While seemingly esoteric, the various methods of analysis can markedly impact the diagnosis of POCD/PND, highlighted by Keizer et al., who reported a POCD incidence of 10.5%, 31%, and 7.7% using the same test results with different methods of analysis (1SD definition, 20% definition and RCI, respectively). Clearly, standardization will be required to interpret results across many studies.

More recently, computerized cognitive assessment batteries have been developed that avoid practice effects, offer easier administration, are quicker and standardized, and have the potential to overcome cultural and language difficulties. To date, however, computerized test batteries have received limited attention in POCD/PND research mainly due to a lack of relevant validation studies.

group change versus individual change

Studies investigating POCD have variously used either individual or group change. Individual change refers to a dichotomous outcome of “decline” versus “no decline,” whereas group analysis considers differences between groups on a continuous scale. Clinical studies typically then use statistics to compare an a priori primary outcome between two groups to test whether any observed difference is due to chance. But this approach misses important individual information within each group. In particular, the individuals who decline the most may be a small fraction of the group, but arguably are the most critical to consider. Some individuals may even demonstrate cognitive improvement, due to correction of underlying pathology and improved function (e.g., reduction in pain, improved mobility, improved ADL). Statistics that simply average these groups together will miss these important individual changes ( Fig. 82.1 ), which might be due to identifiable and perhaps correctable factors.

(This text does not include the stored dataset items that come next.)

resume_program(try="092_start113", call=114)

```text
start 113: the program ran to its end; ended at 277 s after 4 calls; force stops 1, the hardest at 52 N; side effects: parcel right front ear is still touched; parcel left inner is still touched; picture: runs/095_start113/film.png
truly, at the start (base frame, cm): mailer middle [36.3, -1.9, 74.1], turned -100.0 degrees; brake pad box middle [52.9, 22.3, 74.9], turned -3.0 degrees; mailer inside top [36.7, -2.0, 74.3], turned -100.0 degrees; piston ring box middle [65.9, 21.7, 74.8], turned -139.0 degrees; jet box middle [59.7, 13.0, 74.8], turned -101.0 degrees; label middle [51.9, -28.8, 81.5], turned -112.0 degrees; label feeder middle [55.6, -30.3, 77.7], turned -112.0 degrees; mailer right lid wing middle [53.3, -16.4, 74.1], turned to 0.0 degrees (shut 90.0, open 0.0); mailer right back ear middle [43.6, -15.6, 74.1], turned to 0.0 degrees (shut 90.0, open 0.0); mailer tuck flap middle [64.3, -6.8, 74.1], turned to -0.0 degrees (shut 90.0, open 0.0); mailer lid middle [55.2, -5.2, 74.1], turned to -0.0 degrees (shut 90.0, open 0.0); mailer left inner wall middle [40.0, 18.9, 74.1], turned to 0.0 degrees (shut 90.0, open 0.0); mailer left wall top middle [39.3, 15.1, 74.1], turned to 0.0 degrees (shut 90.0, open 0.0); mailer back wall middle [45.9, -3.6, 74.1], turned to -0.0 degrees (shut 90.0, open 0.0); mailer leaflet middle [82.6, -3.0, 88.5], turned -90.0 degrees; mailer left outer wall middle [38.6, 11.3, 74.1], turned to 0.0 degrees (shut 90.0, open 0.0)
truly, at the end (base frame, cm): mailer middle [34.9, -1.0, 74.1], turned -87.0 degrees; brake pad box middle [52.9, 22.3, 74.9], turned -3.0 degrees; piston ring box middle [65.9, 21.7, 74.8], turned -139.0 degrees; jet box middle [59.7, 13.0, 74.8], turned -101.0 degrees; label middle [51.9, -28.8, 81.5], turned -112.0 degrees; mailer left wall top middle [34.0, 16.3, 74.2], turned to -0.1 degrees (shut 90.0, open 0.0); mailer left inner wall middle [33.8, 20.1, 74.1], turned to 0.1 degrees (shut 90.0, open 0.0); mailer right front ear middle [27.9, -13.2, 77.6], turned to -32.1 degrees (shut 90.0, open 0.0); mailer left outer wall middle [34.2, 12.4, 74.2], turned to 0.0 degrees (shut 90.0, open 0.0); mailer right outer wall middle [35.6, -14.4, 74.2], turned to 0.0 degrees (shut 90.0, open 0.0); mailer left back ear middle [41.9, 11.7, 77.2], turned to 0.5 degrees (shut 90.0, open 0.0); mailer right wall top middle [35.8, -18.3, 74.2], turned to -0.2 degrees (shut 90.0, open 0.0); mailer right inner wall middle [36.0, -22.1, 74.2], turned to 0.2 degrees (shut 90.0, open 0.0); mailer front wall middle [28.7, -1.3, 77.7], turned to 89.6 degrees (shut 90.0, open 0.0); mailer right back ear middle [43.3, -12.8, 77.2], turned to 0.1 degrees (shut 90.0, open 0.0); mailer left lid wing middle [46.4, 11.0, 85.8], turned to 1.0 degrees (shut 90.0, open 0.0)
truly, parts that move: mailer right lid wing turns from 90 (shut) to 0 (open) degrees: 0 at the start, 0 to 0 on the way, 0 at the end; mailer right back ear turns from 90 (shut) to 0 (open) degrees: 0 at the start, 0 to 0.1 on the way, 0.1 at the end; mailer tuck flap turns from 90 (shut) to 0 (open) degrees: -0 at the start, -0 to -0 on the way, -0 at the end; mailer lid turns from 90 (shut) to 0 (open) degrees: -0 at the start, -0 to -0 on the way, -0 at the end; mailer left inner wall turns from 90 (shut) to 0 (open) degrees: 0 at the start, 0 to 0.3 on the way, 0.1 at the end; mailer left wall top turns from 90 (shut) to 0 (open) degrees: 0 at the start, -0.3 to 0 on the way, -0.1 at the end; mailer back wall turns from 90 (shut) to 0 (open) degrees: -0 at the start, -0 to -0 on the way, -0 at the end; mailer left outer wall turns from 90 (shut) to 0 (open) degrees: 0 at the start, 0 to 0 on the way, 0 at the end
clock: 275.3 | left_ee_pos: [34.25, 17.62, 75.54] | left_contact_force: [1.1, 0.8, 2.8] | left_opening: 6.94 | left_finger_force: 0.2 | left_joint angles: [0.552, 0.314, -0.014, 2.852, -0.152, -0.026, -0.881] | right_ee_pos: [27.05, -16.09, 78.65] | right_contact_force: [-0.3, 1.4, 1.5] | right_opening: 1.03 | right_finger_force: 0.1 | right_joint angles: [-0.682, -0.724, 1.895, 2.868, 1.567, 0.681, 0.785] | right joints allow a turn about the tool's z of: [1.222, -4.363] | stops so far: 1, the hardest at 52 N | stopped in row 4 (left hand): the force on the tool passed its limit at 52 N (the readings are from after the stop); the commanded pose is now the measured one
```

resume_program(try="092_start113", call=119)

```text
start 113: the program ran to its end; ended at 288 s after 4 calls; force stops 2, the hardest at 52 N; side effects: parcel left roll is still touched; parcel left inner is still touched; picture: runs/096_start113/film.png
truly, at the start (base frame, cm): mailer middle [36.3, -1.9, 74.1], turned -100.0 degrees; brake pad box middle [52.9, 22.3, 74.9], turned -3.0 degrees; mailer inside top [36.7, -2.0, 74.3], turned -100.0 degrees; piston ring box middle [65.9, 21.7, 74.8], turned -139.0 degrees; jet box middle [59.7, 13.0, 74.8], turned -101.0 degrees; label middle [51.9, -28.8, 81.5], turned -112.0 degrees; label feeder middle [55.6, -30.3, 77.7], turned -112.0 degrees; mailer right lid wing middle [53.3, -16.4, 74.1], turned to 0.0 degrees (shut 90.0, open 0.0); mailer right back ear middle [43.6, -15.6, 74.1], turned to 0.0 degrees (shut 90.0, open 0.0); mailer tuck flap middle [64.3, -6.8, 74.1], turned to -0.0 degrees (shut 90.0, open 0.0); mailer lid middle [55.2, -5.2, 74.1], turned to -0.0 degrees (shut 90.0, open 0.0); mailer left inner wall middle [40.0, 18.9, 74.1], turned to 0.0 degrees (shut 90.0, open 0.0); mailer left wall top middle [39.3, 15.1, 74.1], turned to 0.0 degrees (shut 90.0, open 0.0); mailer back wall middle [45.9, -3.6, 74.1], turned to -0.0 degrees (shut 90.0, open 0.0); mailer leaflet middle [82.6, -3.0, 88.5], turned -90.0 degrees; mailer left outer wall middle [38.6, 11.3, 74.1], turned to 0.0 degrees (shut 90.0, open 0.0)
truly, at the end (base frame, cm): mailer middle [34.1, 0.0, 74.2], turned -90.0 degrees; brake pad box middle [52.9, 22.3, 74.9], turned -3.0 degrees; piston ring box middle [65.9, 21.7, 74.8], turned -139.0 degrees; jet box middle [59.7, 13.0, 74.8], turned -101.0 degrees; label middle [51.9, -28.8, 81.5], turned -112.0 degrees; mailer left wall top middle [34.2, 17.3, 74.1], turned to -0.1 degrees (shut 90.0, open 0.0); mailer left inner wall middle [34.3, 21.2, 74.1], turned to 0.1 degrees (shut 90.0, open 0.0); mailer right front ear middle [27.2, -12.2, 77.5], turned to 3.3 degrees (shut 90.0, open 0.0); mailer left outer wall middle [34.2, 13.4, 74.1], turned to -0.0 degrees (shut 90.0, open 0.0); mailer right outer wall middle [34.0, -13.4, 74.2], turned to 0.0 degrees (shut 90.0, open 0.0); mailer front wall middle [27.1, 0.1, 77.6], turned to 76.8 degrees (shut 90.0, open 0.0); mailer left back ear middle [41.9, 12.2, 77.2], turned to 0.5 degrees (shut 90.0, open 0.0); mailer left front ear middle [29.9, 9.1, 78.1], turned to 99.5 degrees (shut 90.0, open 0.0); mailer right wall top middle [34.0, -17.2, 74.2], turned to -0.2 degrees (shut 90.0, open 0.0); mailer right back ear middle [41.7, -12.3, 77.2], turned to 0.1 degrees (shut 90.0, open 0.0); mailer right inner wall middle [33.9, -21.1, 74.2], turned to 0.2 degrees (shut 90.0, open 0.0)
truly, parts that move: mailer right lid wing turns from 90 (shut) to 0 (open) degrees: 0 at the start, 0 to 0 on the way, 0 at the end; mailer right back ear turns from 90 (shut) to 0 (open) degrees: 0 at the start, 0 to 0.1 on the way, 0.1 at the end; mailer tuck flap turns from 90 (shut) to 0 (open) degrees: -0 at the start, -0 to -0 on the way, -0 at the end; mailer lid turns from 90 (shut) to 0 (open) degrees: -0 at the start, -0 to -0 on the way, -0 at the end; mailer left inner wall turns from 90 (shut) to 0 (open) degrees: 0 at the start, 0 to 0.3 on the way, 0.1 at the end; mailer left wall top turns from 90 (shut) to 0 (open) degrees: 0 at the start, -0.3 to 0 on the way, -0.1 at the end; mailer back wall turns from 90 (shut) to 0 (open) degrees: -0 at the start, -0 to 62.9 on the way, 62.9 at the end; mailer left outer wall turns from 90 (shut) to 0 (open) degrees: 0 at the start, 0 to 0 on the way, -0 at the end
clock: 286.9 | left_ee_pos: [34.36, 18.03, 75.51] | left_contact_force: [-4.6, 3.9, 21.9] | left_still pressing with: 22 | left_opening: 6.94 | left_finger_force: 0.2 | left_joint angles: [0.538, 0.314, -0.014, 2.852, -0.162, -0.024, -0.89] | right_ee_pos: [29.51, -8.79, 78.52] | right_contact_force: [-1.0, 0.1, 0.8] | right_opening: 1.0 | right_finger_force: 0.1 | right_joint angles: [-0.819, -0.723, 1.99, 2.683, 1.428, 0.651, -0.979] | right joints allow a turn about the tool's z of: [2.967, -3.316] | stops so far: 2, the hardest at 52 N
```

Issues Associated With Repeated Testing

Serial neuropsychological testing is important to reliably assess the trend over time; however, repeated testing may introduce several sources of error, such as reliability, floor/ceiling effects, and practice effects. It is unclear if practice effects can be eliminated, as such effects can be observed as far out as 2.5 years. Individual (e.g., age, sex, culture, language, education, comorbidities, baseline cognitive function) as well as perioperative factors (anxiety, medications, pain, etc.) may also modulate the effect of repeated testing. Other strategies to improve reliability include parallel test versions and the use of control groups ( vide supra ). The major concern with control groups is selecting a well-matched one. It is generally desirable to match for comorbid conditions, even including the need for surgery, to evaluate the effect of the surgery itself.